Maria Carter was born in 1803, the daughter of George Washington Parke Custis, grandson of Daniel Parke Custis, and a great-granddaughter of Martha Washington. Her mother was an enslaved maid at Mount Vernon named Airy or Arianna Carter. In an interview published decades later, Carter said that Custis had told her "face to face" that he was her father.

Until 1826 Carter worked in Arlington House, the mansion Custis built in Arlington, Virginia. There she met Charles Syphax, an enslaved man who oversaw Arlington House's dining room. Carter and Syphax were married in the parlor of Arlington House in 1826, a privilege not allowed to other slaves Custis owned. That same year Custis manumitted Maria Syphax and her two children and gave her 17 acres of the Arlington estate. Custis freed Charles Syphax by his will in 1857, after his death.

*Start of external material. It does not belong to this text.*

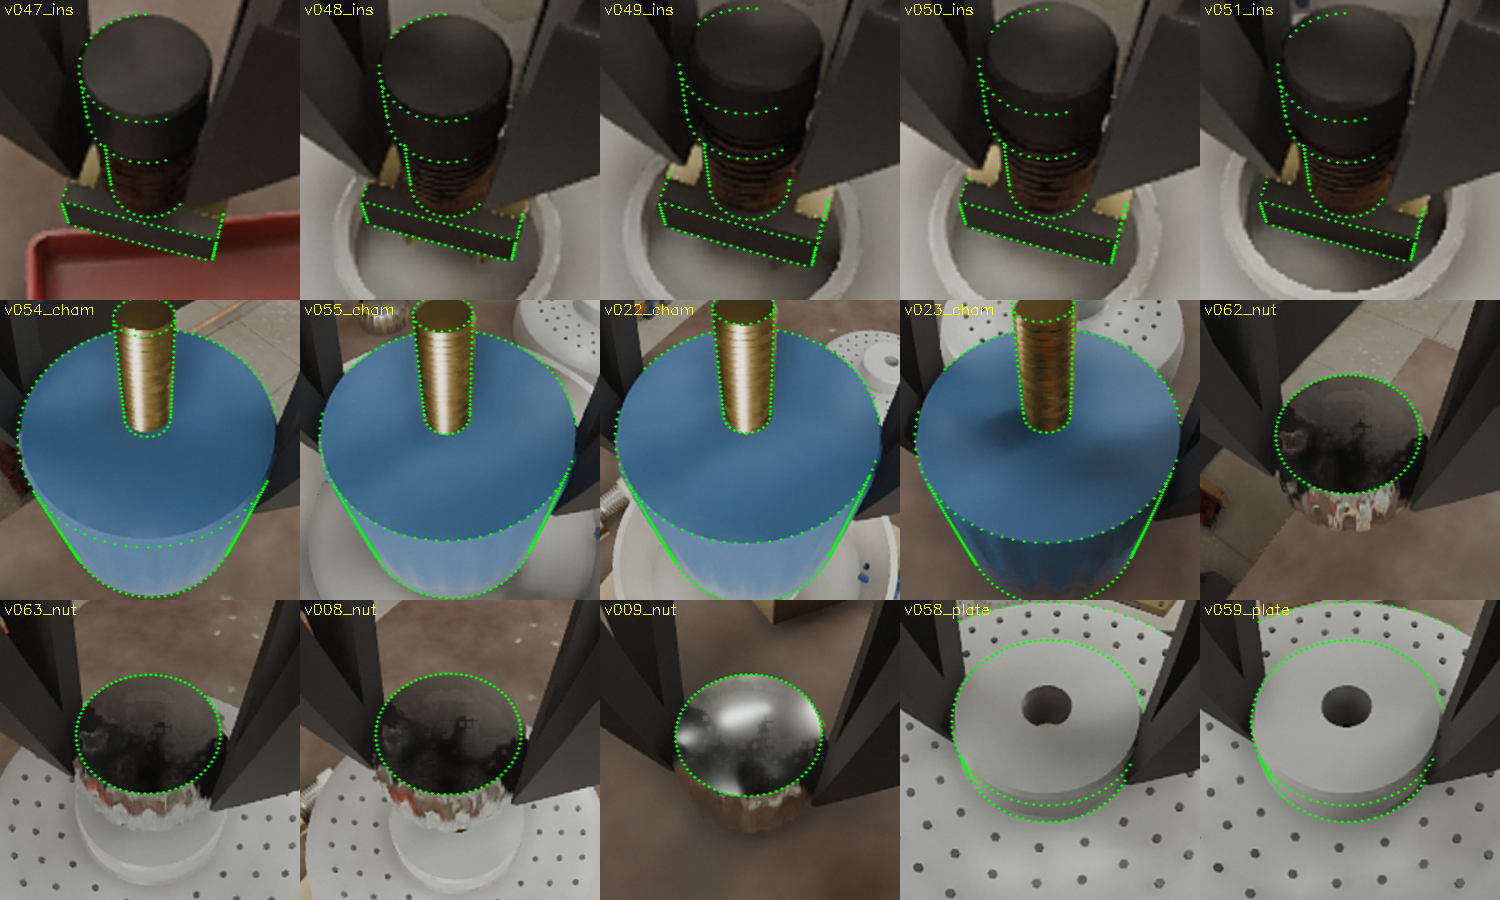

After Custis's death, his daughter Mary Anna Randolph Custis and son-in-law Robert E. Lee owned the Arlington plantation. During the American Civil War, the government seized Lee's property and the Syphax land along with it, as there was no written record of Custis's land transfer. The Freedman's Bureau created Freedman's Village on part of the Syphax property, where newly freed slaves took refuge.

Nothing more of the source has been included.